A fraction is a numerator divided by a denominator that doesn’t cancel out into an integer value. When evaluating fractions, these are rational values where the denominator divides the numerator. For instance, ¾ of x divides x by four and counts 3 of those 4 parts.
Alternatively, you can use the Greatest Common Factor to reduce a fraction to its Least Common Denominator.
For instance: 4/8 = ½ because 4/8 divided by 4/4= ½.
The above example shows what happens when you do what is commonly known as canceling out. You’re in essence dividing 1 as the numerator divided by the denominator as the same values.
Taking Fractions of Wholes
For example ¾ of 120.
Step 1: Divide the whole number by the denominator
120 ÷ 4 = 30
Step 2: Multiply the quotient by the numerator
30 x 3 = 90
Hence, you have an easy way of getting ¾ of 120 rather than multiplying 120 by 3 and then dividing the product by 4. This method is efficient because you’re going to work with smaller values. Since multiplication and division have pretty much the same order of operation, you can start by dividing first and then multiplying instead of processing out the numerator then the denominator with larger values.
This is one of the most effective methods used when adding, subtracting, or comparing fractions.
For example \(⅖ + 3/7 =?\)
Step 1. Multiply the denominators to get the common denominator. \(5 \times 7 = 35\) (Common denominators remain constant throughout the addition operation)

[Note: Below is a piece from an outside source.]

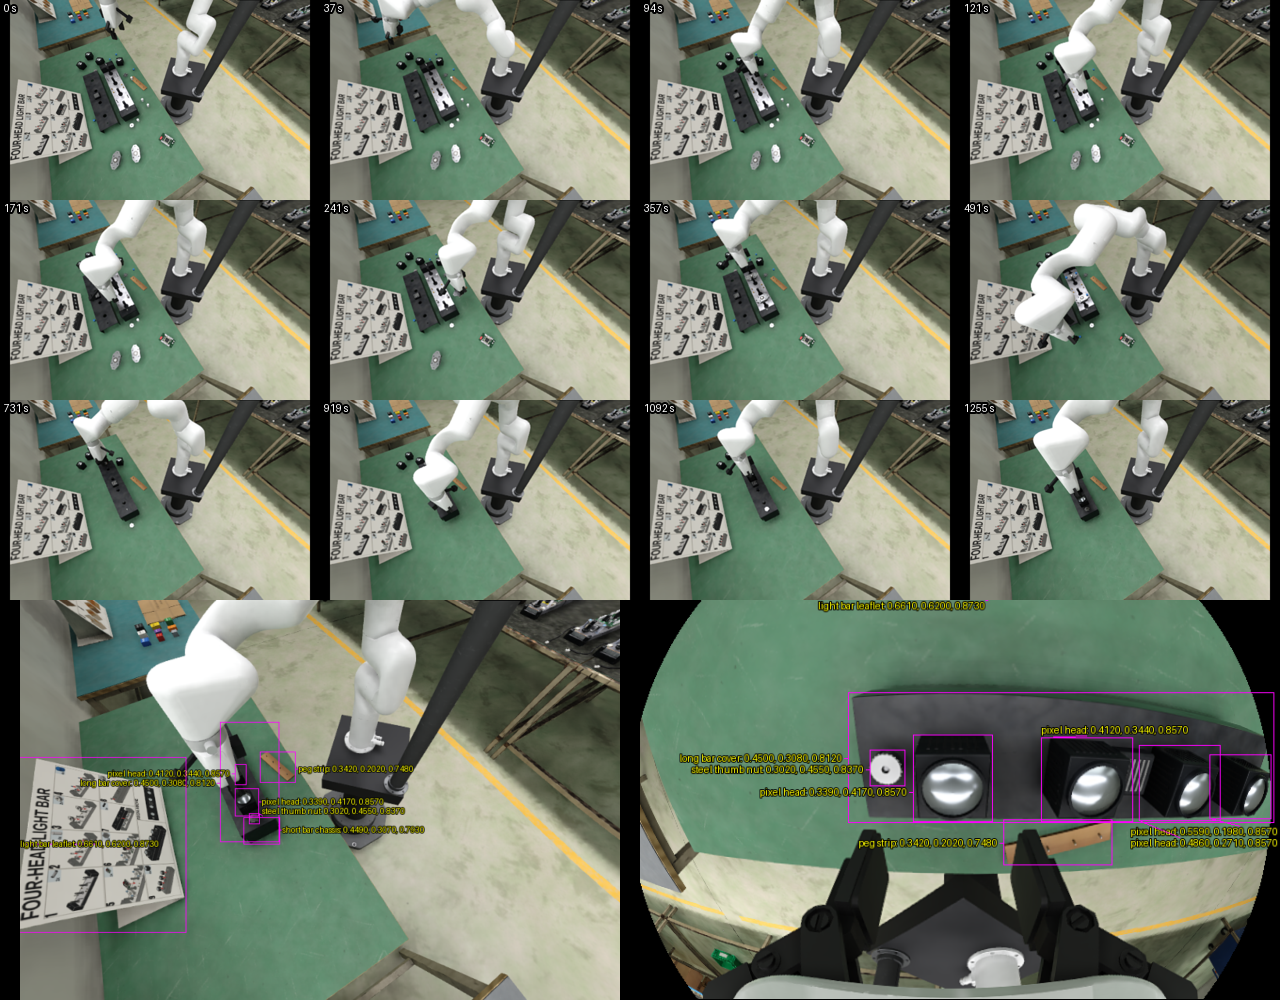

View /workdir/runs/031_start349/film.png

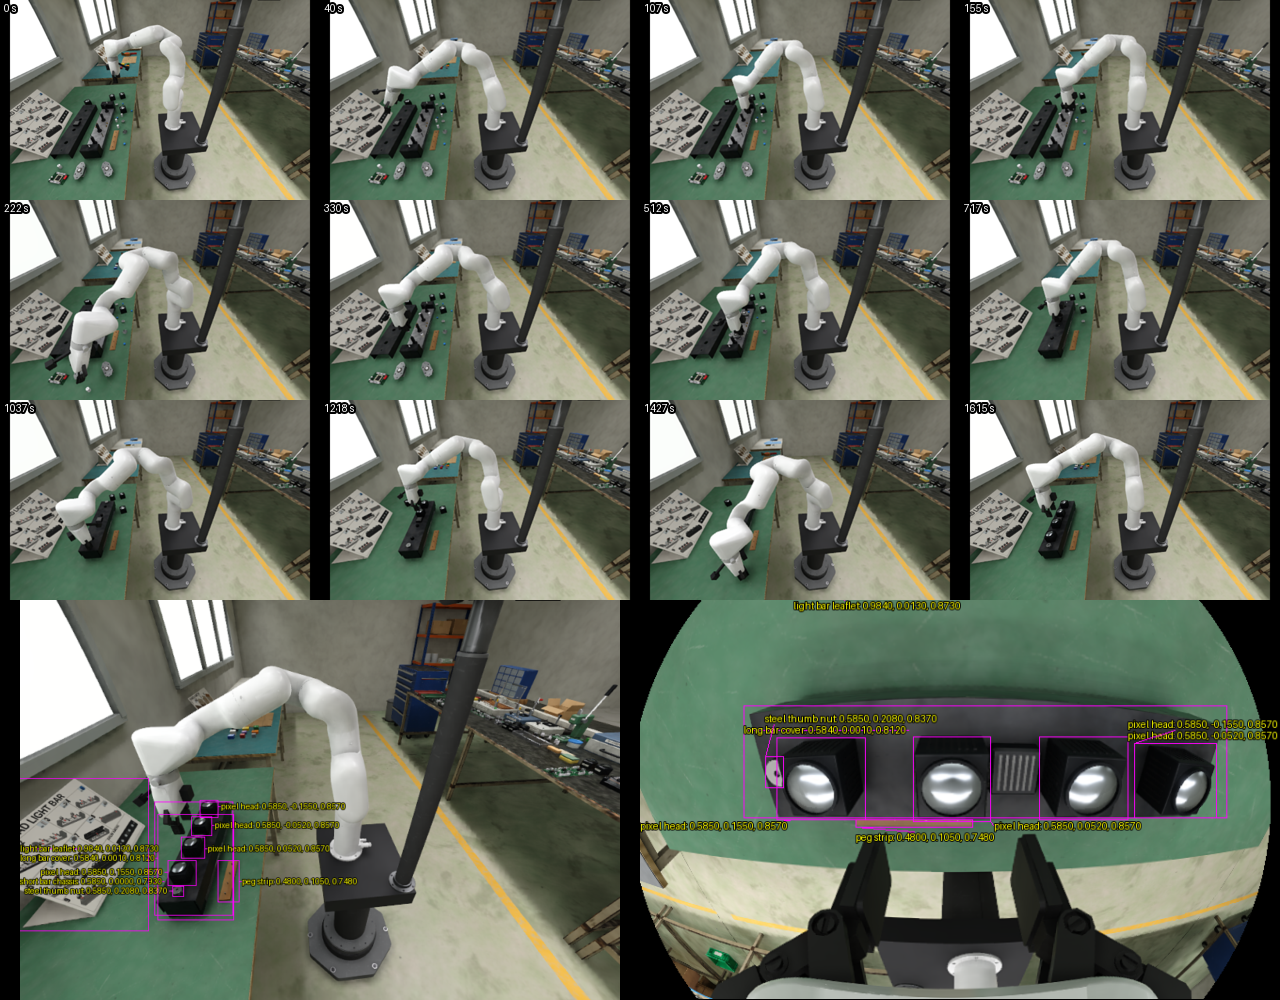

Step 2. Cross-multiply the numerators to get equivalent numerators for the two fractions.
\((2 \times 7)\) and \((3 \times 5)\). 14 and 15 are hence the two numerators.
\(14/35 + 15/35\)
Step 3. Sum the numerators only
\(14/35 + 15/35 = 29/35\)
The denominator remains constant as you add the numerator.
Hence \(⅖ + 3/7 = 29/35\)
This method is applicable for addition, subtraction, and comparison because you’ll need to find the common denominator to solve the given problems.
Multiplying and dividing fractions is easier than adding or subtracting because they don’t need a common denominator.
Multiplying: \(⅖ \times 3/7\)
This will require you to multiply straight across \(\frac{(2 \times 3)}{(5 \times 7)}\) to get \(6/35\). This is a way easier operation to go by because you’ll only need to multiply the numerators and the denominators
Division: \(⅖ ÷ 3/7\)
Multiply the first fraction with the reciprocal of the second fraction.
(Reciprocal is the inverse of the numerator and the denominator).
Rewrite the fraction as \(⅖ \times 7/3\)
Multiply the fractions straight across \((2 \times 7) ÷ (5 \times 3)\)
\(⅖ ÷ 3/7 = 14/15\)
In some instances, you will be required to convert common fractions to decimals or vice versa. This is important when you’re required to give the answer in a form that’s different from the form of the question. For instance, you might get a question in decimals that requires you to give the final answer as a fraction.
You want to be good at these conversions especially when time is limited like during an exam. Hence, you will need to convert the non-integers into a like form so that working out is faster.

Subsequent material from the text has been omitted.